Aristotle once said, "Educating the mind without educating the heart is no education at all," and as of lately I've been feeling this way. I've been asking myself if all those that say to follow my heart, listen to my heart, etc. are right? I've been educating my mind in the sense that I just keep thinking about what's "right" and what's the better things in life but my heart says something totally different. I don't know what to do or say these days. I mean I know what I want - I think my greatest fear never changed; hurting someone.

I don't know what I'm going to do. I wish things were easier. I feel like an idiot these days...

Thursday, April 8, 2010

04.08.10 - $30,000

Okay, so my dad is a Disabled War Veteran and he recently found out that all these years he was supposed to be paid extra a month for having a spouse & dependents... apparently $30,000 is owed to him. I think I should get some. After all this magic money is coming because I exist :p

Side note: I love how the tornado alarms are were going off last night and I was getting in the car to go to work. I hate how Walmart won't excuse that. Hate that place.

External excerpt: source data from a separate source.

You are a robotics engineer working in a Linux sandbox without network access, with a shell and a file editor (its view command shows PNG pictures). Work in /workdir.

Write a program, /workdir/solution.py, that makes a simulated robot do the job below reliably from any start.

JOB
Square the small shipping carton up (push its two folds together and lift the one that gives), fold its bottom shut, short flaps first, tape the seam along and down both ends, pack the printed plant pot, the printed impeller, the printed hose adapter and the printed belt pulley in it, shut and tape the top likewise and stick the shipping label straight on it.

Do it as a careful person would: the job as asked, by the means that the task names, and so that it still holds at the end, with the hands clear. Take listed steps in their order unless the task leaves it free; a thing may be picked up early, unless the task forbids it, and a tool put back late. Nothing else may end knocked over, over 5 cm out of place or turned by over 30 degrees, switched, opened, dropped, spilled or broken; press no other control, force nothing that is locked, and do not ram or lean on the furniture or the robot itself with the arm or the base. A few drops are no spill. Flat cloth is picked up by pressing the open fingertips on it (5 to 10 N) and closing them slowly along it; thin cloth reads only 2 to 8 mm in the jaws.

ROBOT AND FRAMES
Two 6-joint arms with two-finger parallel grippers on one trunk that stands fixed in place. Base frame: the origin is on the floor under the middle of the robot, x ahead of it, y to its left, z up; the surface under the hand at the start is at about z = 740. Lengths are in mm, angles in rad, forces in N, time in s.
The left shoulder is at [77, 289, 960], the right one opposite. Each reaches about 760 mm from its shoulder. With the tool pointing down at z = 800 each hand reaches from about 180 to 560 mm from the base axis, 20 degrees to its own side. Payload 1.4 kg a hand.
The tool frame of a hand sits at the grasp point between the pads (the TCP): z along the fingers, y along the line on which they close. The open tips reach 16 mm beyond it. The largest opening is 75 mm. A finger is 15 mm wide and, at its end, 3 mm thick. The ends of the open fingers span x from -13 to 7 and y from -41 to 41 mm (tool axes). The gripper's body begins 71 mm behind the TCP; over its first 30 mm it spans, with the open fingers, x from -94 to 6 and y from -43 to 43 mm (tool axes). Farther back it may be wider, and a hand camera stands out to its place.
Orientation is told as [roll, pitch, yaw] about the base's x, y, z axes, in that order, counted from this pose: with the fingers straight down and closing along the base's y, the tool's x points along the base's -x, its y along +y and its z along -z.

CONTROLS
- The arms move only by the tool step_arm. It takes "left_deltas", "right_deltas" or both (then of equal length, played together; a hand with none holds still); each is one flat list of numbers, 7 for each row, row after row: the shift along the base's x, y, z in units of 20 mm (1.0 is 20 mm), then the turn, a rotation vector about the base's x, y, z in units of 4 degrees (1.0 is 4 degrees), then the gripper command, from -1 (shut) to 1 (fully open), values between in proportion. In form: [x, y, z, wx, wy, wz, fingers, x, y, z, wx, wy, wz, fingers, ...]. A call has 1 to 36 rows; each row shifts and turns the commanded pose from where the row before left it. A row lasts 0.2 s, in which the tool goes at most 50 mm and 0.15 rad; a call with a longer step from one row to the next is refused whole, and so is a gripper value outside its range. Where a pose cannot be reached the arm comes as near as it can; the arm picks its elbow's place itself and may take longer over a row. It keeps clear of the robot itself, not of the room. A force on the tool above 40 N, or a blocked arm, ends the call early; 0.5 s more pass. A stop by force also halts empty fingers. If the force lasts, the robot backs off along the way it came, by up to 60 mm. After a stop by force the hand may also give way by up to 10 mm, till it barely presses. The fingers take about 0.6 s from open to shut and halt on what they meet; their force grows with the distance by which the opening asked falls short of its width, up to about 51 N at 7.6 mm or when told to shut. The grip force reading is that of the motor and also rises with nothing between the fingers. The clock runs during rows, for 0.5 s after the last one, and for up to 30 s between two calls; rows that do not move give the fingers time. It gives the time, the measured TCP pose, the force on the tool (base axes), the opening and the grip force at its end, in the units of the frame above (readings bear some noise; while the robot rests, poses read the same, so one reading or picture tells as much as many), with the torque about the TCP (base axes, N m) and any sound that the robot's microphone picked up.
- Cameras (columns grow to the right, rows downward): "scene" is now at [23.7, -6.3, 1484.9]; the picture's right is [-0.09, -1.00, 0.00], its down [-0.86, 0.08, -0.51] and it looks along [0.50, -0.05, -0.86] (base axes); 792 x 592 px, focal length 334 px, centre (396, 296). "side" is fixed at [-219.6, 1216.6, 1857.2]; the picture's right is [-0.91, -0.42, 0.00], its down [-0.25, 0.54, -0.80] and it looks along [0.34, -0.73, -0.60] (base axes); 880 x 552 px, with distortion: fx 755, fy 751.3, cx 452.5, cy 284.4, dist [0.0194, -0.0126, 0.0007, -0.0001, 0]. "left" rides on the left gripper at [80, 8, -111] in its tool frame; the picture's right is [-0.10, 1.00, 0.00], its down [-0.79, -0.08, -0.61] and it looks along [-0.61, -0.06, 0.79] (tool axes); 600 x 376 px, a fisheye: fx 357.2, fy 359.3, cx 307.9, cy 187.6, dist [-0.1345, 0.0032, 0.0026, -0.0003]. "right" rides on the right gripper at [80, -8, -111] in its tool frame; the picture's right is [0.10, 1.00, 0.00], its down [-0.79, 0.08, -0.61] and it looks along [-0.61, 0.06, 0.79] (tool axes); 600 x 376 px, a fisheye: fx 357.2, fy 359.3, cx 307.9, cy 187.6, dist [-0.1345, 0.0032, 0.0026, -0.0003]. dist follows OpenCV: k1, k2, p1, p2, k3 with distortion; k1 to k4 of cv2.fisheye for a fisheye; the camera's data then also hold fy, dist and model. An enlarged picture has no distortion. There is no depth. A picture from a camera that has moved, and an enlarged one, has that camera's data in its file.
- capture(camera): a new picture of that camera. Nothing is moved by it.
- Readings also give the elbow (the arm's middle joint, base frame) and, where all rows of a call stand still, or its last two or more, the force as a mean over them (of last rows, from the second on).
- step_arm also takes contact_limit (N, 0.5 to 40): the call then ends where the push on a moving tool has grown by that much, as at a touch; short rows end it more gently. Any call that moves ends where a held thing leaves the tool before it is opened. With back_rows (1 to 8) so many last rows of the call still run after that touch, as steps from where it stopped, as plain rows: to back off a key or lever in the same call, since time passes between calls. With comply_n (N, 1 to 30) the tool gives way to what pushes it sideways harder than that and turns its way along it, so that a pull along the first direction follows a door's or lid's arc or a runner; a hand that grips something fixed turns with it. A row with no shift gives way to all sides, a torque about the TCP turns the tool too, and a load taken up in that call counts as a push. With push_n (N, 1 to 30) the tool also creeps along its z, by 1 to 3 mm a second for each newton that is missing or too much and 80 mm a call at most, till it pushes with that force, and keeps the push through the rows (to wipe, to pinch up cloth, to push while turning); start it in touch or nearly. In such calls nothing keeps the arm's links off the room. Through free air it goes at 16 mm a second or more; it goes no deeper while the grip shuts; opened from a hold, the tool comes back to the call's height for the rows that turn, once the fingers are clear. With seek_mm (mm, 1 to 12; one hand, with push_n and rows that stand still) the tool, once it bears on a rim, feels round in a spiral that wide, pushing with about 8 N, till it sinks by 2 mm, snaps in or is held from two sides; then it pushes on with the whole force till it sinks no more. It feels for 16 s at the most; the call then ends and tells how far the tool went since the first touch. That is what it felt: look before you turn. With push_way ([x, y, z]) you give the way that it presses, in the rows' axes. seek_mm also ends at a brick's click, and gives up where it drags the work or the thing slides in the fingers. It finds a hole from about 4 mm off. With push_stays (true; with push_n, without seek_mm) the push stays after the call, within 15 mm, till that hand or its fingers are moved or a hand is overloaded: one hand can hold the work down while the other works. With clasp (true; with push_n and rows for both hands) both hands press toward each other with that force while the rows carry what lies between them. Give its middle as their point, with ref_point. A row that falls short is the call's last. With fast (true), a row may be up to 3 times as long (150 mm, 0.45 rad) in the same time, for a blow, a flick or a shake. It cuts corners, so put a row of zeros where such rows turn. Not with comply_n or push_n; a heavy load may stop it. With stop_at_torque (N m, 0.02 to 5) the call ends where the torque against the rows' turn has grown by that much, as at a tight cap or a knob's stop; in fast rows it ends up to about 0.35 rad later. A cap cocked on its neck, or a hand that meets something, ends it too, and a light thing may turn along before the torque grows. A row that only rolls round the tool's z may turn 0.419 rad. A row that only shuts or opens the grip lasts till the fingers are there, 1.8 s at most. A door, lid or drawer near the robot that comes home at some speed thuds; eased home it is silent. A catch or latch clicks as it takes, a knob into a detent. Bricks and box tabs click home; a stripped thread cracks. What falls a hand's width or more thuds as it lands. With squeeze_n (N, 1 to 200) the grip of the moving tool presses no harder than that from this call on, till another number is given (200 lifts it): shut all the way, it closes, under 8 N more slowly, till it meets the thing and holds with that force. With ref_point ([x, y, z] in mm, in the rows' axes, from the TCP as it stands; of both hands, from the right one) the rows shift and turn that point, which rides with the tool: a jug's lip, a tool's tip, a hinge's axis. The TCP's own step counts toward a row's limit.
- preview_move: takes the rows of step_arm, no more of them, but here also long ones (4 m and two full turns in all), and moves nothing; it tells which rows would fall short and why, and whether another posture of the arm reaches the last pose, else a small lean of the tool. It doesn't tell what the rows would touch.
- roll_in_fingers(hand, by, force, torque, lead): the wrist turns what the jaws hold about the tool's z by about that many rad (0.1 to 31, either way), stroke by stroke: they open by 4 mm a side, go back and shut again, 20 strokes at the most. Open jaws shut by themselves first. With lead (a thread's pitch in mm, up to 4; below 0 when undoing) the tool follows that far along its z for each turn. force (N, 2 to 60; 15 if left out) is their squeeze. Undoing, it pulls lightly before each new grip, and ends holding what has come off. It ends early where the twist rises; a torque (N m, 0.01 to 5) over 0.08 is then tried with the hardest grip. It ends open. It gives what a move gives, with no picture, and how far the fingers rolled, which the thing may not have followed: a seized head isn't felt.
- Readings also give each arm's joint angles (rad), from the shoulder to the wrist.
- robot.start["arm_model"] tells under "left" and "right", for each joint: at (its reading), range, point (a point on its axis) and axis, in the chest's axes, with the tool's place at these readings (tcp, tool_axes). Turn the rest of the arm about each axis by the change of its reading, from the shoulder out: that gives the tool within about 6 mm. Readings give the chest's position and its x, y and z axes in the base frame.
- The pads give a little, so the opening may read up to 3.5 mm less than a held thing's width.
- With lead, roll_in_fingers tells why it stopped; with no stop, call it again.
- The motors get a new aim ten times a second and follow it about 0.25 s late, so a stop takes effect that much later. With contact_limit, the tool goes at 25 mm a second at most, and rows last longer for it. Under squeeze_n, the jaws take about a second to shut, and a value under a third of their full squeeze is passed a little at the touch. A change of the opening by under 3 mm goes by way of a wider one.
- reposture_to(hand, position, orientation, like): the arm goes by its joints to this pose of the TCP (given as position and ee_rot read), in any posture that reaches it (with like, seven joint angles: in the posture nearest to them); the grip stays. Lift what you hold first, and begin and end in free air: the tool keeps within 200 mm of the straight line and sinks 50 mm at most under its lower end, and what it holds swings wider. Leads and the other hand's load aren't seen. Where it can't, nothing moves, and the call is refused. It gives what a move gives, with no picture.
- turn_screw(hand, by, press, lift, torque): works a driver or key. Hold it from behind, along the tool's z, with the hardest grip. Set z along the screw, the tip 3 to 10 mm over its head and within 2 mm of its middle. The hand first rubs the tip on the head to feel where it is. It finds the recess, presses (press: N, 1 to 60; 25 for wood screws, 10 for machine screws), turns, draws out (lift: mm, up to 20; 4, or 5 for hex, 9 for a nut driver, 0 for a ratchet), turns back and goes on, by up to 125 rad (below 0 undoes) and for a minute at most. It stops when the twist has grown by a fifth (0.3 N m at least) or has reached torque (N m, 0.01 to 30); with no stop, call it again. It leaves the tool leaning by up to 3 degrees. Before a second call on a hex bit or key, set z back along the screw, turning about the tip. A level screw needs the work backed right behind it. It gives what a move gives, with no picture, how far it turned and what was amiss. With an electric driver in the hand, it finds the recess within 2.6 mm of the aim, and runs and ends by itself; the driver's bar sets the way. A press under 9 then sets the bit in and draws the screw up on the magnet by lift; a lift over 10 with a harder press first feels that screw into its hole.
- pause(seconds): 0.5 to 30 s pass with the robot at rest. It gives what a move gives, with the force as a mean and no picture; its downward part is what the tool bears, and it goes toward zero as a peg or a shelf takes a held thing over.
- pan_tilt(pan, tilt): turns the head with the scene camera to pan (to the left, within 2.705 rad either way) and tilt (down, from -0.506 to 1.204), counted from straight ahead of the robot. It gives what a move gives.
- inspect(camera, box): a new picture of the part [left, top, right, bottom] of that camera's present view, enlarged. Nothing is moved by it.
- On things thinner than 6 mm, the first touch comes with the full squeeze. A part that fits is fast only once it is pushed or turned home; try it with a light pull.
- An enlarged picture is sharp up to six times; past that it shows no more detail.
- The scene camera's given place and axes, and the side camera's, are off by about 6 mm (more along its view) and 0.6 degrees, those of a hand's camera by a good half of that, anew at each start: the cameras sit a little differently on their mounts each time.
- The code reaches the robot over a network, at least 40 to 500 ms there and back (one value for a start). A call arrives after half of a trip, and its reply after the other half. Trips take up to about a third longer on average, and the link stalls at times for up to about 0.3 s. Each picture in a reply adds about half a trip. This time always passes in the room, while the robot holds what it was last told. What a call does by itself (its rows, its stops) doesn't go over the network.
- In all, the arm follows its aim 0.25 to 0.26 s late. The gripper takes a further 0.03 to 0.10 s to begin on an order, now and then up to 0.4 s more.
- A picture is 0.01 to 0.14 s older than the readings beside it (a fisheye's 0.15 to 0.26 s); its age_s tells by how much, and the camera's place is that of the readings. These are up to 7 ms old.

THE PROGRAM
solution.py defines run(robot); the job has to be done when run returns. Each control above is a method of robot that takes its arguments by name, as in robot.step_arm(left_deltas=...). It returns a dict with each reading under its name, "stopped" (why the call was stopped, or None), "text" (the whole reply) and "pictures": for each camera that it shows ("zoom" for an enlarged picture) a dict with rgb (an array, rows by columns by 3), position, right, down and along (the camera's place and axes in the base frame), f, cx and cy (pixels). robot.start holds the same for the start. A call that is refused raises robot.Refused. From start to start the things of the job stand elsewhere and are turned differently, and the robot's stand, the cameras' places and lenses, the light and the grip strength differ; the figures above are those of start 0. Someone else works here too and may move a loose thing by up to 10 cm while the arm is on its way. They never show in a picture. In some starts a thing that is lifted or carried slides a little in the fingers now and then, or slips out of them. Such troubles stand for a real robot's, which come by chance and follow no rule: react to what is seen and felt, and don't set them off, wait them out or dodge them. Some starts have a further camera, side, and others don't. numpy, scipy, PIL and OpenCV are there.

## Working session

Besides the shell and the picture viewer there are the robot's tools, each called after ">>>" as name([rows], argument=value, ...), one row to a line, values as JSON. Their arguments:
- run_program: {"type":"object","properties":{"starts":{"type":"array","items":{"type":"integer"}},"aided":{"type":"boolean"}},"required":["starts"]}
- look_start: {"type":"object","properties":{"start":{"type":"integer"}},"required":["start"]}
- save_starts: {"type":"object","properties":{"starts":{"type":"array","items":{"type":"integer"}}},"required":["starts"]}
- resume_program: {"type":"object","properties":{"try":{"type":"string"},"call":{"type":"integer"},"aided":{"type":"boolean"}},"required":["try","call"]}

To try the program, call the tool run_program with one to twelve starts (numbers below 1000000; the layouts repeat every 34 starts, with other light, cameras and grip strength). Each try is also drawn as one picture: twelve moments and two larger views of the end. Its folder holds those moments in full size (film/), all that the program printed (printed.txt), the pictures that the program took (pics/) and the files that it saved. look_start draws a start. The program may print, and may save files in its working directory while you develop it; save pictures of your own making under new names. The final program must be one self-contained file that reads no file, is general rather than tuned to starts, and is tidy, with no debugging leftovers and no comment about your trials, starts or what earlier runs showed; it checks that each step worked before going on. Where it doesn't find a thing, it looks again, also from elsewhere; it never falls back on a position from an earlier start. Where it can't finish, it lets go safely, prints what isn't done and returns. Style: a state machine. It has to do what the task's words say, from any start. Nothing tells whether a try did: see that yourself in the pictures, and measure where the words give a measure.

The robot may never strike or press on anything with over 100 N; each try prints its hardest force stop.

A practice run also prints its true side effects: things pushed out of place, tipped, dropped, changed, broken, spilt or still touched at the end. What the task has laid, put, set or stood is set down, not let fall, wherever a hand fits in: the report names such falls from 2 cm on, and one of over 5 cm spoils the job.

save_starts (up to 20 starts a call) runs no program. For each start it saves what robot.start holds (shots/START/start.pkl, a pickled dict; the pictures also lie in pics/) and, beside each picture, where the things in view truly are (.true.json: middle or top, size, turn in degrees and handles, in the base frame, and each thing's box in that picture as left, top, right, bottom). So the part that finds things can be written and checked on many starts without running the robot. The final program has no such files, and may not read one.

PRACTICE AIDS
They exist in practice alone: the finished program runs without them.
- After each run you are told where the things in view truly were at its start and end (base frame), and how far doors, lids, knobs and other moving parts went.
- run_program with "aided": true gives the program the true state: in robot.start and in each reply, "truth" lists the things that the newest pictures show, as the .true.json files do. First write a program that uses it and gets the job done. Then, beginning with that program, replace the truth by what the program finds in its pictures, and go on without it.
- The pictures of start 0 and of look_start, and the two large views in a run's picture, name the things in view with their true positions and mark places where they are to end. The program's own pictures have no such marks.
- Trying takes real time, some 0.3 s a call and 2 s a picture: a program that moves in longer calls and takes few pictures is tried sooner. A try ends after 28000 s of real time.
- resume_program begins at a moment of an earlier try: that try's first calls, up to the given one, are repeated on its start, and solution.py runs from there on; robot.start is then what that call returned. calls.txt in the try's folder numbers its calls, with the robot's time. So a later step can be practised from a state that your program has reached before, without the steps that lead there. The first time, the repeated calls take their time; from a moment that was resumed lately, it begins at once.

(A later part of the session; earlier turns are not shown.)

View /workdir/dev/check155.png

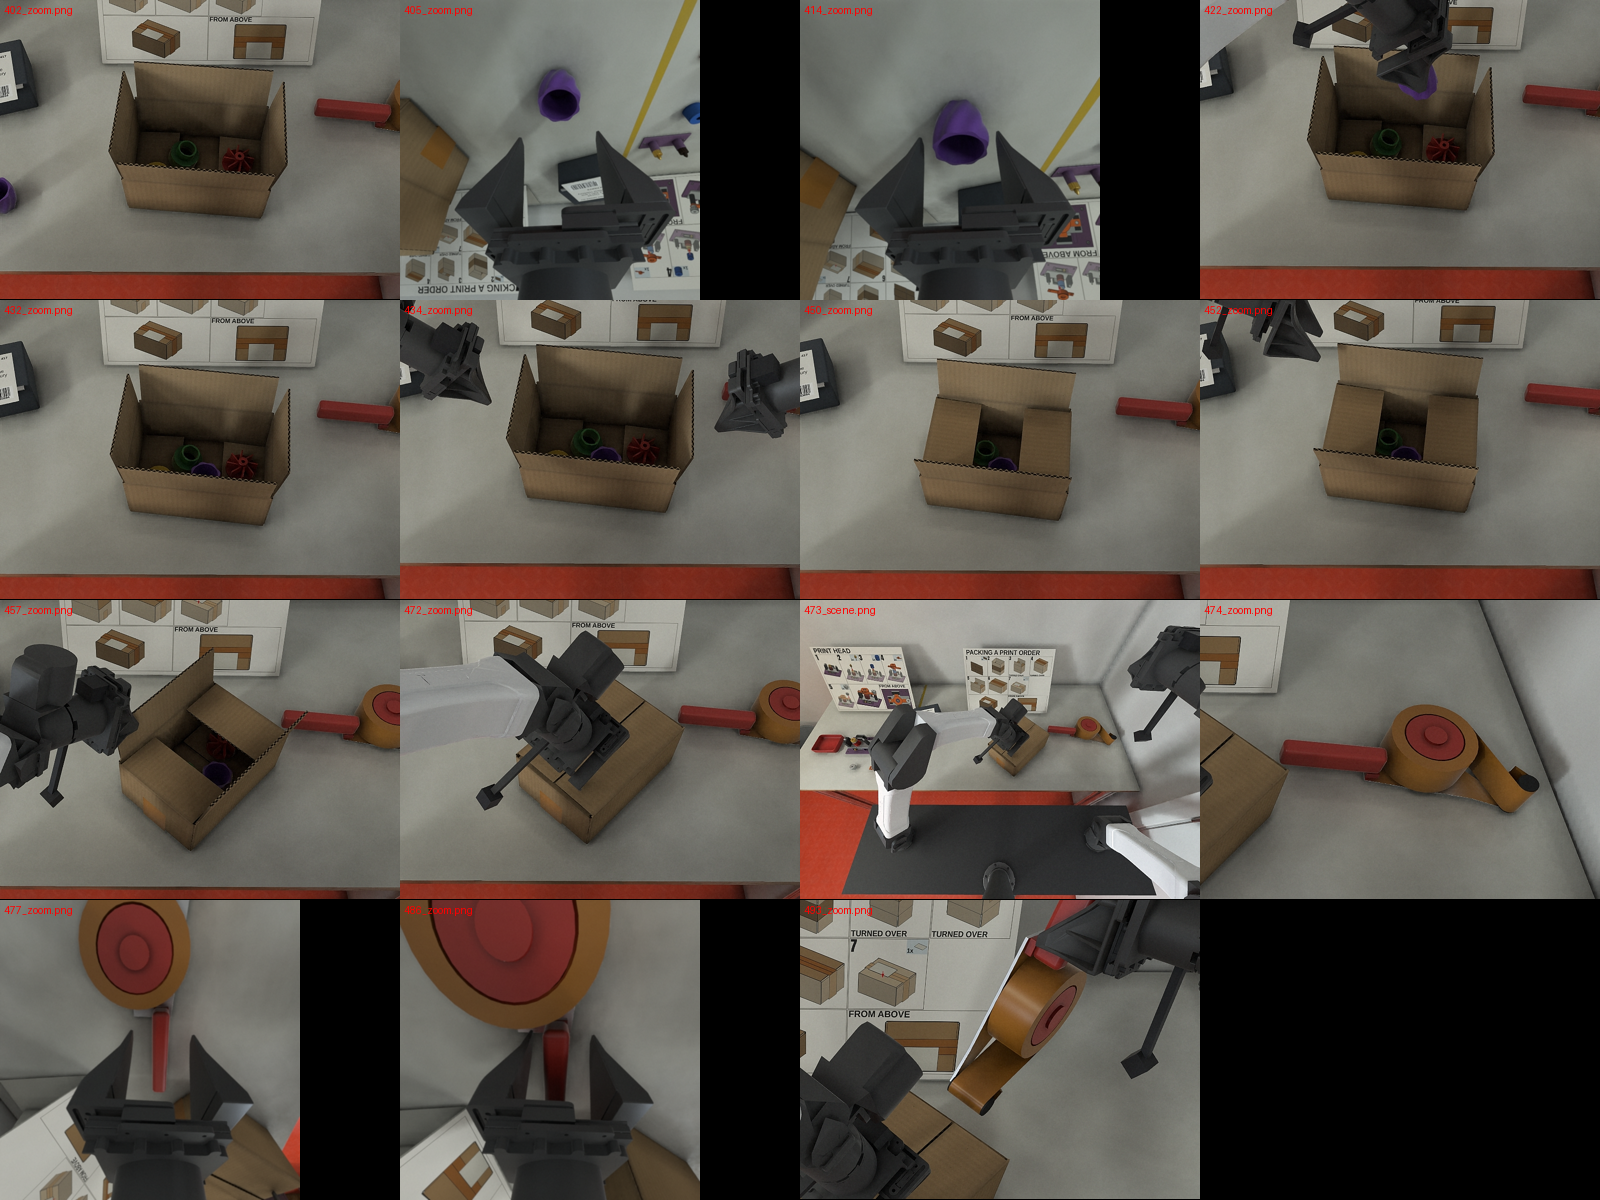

I've been thinking I may go get my dog grooming license while I'm going to school to be a Vet. Tech. Then I'll be a Vet. Tech while I go to school to be a Veterinarian. I think it just may be a solid plan. We'll see. Either way I need to get out of Walmart.

I also need to find an Indiana college that is under my COV list that has General Studies online that doesn't require me to be attend the campus because right now it's not a problem but once Max and I get stationed I won't be able to travel to Indiana for class lol. Plus I don't want to start school and then after Max gets stationed find out that I have to drop my classes because they won't let me finish them out of state. This Navy Wife thing is going to be a pain in my ass - it's already started. Ughhh.

Tuesday, April 6, 2010

04.06.10 - That Feeling

It's been months since I've updated this. My reasoning is acceptable, I swear; I haven't had access to internet (that didn't include children, preteens, and obnoxious teens looking over my shoulder at my neighbors house) so I haven't really been able to get on here and update.

Anyways, I've been feeling pretty down lately. I'm still working at Wal-Mart, it's pretty lame.

I went to Tampa, FL recently to visit all my friends from High School and to celebrate my 21st Birthday. It was pretty awesome. I realized I haven't been as happy as I was during that visit in a very very long time (years). It actually hurt my cheeks to smile and laugh as much as I did. Funny how this is supposed to be the happiest time of my life (married, early 20's, etc.). Oh well.

Sorry this entry isn't really cheerful and very unclear about why I've been so blue, I just don't get the privacy I need online to share so I'm off to grab a cigarette and sit outside with my diary, I'll share with her my thoughts and dreams that have me picturing an idealistic future.